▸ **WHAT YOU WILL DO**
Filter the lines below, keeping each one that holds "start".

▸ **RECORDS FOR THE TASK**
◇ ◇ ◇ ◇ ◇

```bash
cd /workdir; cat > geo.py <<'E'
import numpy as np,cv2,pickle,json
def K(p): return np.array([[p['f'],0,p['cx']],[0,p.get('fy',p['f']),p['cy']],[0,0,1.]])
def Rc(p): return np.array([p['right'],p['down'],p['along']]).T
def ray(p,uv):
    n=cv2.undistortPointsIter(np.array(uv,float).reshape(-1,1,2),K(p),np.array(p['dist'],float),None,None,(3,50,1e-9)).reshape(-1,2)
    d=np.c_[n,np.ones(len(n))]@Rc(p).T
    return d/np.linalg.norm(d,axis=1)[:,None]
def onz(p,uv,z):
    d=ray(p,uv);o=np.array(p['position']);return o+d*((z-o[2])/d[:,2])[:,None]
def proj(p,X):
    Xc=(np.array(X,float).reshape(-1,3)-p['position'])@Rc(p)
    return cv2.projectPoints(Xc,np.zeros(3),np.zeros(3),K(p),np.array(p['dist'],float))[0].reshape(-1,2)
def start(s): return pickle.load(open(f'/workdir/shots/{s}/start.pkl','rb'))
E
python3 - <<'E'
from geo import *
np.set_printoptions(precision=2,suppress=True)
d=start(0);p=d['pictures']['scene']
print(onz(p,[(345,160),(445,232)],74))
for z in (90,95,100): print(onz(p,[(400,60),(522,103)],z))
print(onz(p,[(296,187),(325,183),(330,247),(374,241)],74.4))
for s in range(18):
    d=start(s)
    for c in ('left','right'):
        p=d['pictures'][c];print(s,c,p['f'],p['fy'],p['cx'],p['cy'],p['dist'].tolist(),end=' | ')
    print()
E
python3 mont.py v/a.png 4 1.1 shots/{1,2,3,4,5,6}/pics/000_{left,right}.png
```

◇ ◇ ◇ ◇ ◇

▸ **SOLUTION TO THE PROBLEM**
def start(s): return pickle.load(open(f'/workdir/shots/{s}/start.pkl','rb'))
d=start(0);p=d['pictures']['scene']
    d=start(s)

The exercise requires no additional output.